Tree Topping. It shall be unlawful as a normal practice for any person, firm or City department to top any street tree, park tree or other tree on public or private property. "Topping, rounding off or pollarding" is defined as the systematic cutting back of limbs within the tree's crown to such a degree as to remove the normal canopy and disfigure the tree. Trees severely damaged by storms or other causes or certain trees under utility wires or other obstructions where other pruning practices are impractical may be exempted from this Section at the determination of the Tree Board.
[Ord. No. 1-532 §1, 5-24-2010]
Standards. It shall be unlawful for the owner of any lot or parcel of ground in the City to maintain or allow to stand upon such lot or parcel of ground any tree or tree limb which, due to a diseased, decayed or hazardous condition or for any other reason, endangers or is likely to injure any person or property in and upon a street or any adjacent property in the City, or is likely to cause damage to any tree of other landowners by the spread of a contagious disease.

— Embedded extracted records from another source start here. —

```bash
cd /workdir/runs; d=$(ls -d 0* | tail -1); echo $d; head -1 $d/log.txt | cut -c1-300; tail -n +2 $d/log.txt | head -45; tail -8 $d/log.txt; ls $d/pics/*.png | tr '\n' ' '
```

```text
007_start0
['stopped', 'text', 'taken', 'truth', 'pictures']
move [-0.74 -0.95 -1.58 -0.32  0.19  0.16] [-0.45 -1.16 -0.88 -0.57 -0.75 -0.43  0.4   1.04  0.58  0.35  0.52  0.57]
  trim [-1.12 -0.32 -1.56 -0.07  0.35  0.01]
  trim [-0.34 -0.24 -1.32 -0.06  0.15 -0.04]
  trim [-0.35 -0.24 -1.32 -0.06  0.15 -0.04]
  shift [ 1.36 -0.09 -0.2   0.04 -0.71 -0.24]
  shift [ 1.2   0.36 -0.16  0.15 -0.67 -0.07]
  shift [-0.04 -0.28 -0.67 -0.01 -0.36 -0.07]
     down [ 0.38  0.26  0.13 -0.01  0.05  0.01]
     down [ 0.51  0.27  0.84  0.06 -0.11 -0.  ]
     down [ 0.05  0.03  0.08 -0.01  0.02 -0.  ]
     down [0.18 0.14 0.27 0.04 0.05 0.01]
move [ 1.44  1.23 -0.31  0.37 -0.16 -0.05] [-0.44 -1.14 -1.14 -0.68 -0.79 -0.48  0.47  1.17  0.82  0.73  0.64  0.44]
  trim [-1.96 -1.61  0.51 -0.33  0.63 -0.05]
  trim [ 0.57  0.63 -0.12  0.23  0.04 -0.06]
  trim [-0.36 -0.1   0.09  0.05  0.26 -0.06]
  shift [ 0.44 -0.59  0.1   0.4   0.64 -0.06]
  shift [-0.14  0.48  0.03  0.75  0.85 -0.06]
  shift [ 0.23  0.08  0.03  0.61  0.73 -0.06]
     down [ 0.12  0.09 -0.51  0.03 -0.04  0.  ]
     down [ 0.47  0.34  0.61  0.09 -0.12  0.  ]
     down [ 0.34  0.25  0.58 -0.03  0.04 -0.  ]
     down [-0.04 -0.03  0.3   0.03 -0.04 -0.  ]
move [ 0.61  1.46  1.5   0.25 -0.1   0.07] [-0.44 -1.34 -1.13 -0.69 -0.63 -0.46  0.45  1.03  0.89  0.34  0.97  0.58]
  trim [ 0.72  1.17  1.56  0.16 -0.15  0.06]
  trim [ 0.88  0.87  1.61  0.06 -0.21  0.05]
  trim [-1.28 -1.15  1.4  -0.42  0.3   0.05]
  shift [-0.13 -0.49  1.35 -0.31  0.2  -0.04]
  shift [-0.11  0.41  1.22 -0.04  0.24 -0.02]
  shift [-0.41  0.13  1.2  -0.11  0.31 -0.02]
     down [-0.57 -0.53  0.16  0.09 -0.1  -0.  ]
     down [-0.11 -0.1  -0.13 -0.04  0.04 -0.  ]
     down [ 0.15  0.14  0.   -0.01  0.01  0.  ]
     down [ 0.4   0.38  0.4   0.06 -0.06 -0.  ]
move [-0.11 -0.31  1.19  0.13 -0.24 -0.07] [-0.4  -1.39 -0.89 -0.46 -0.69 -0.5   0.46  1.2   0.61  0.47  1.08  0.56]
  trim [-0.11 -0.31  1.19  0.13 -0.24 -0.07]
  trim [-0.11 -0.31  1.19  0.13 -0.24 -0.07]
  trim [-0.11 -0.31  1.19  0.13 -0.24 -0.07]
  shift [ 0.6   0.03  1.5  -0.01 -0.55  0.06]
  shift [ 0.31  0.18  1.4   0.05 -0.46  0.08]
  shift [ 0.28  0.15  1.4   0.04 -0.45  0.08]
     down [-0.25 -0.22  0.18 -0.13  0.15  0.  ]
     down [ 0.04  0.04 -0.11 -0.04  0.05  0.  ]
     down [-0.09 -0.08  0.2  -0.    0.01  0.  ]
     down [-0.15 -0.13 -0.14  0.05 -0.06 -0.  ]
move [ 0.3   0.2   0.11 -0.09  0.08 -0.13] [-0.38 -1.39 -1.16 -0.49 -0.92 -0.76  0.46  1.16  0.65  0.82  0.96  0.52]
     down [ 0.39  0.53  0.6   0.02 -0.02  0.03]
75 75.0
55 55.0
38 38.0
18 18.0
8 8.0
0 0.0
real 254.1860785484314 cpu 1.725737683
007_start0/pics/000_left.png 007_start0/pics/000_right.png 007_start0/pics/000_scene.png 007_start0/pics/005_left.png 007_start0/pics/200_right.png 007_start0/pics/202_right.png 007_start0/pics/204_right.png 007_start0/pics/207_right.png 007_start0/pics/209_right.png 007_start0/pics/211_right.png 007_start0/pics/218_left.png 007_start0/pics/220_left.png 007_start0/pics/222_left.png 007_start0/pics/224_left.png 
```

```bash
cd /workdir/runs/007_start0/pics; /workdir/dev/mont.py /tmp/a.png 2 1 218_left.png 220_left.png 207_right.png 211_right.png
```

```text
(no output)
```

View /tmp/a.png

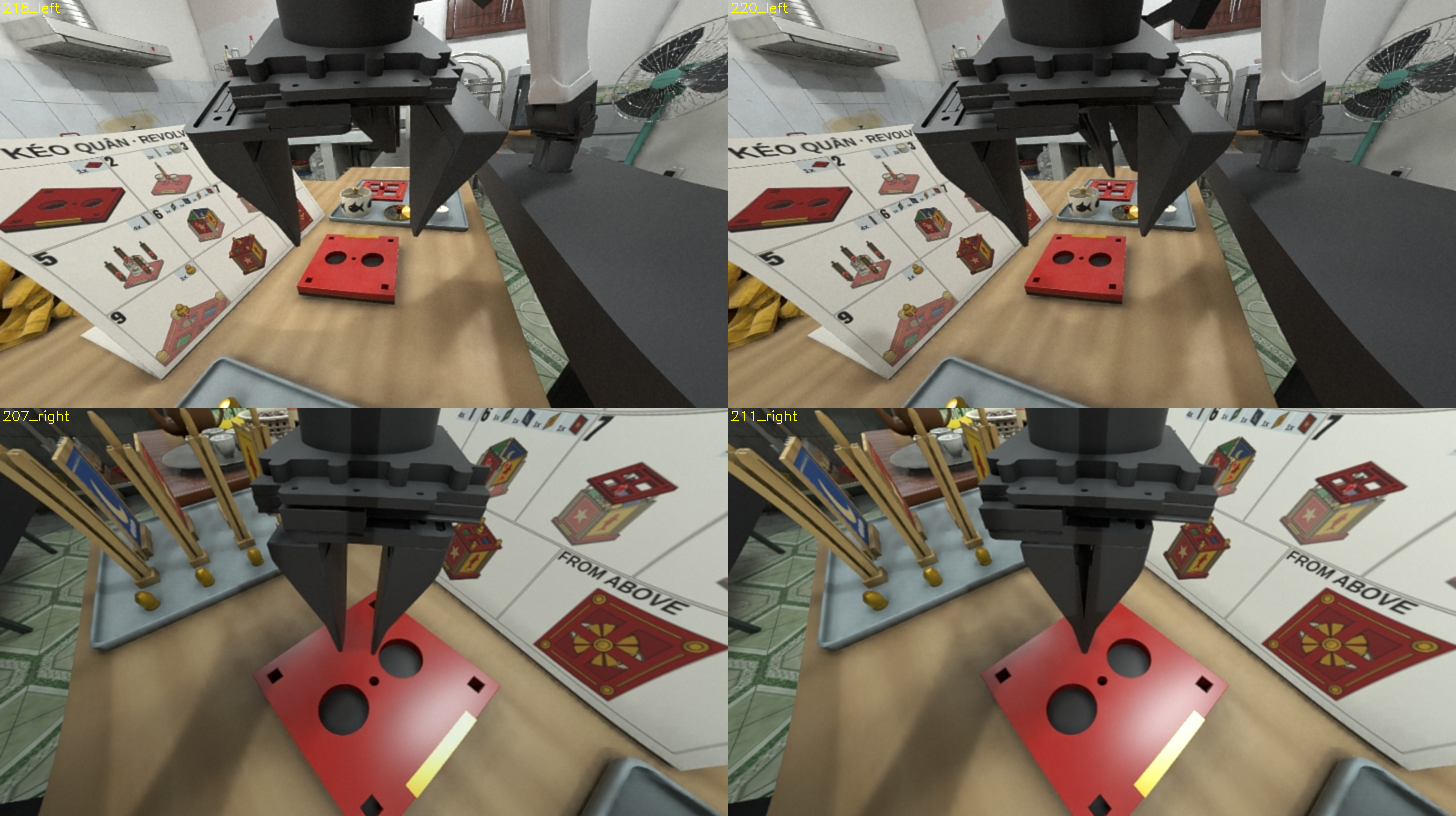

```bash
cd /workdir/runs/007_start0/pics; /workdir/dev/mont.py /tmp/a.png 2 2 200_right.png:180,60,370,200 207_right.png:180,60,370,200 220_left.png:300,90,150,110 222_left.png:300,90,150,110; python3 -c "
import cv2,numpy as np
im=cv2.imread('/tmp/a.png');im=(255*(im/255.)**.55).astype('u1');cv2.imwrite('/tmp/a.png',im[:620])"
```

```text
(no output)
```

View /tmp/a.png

Lot Owner's Responsibility. It shall be the duty of the owner of any lot or parcel of ground in the City to properly cause such trees or tree limbs as are described in Subsection (A) of this Section to be cut down and no tree or tree limb in the City which has been cut down or which has fallen or been broken down shall be permitted to remain in or upon any sidewalk, street or adjacent property in the City or so near thereto as to endanger any person thereon, and it shall be the duty of the owner of such lot or parcel of ground to cause the same to be promptly removed and it shall be unlawful for any such owner to fail so to do.
Nuisances. Trees or tree limbs on private land that cause obstructions, present insect or disease problem or otherwise present a danger to public health or safety are hereby declared to be a nuisance. The City may order such trees to be pruned, removed or treated. This includes, but is not limited to, trees diagnosed with Dutch elm disease or oak wilt.
[Ord. No. 1-532 §1, 5-24-2010]
It shall be unlawful for any person who owns, manages or occupies any premises within the City to allow trees, shrubs, plants or other vegetation to be planted or allowed to grow in such a manner as to materially obstruct vision in the street right-of-way or sight triangle as determined by the Public Works Director. Plantings and landscaping less than thirty (30) inches in height shall be exempt from these provisions unless declared a nuisance.
Owners shall trim all vegetation that obstructs the view or passage on any street, sidewalk or bike path. Street tree limbs shall be pruned to fourteen (14) feet or more in height above the road elevation. Dead limbs shall be removed to prevent becoming a hazard to the motoring and pedestrian public. All vegetation shall be trimmed so it shall not obstruct any street or traffic sign.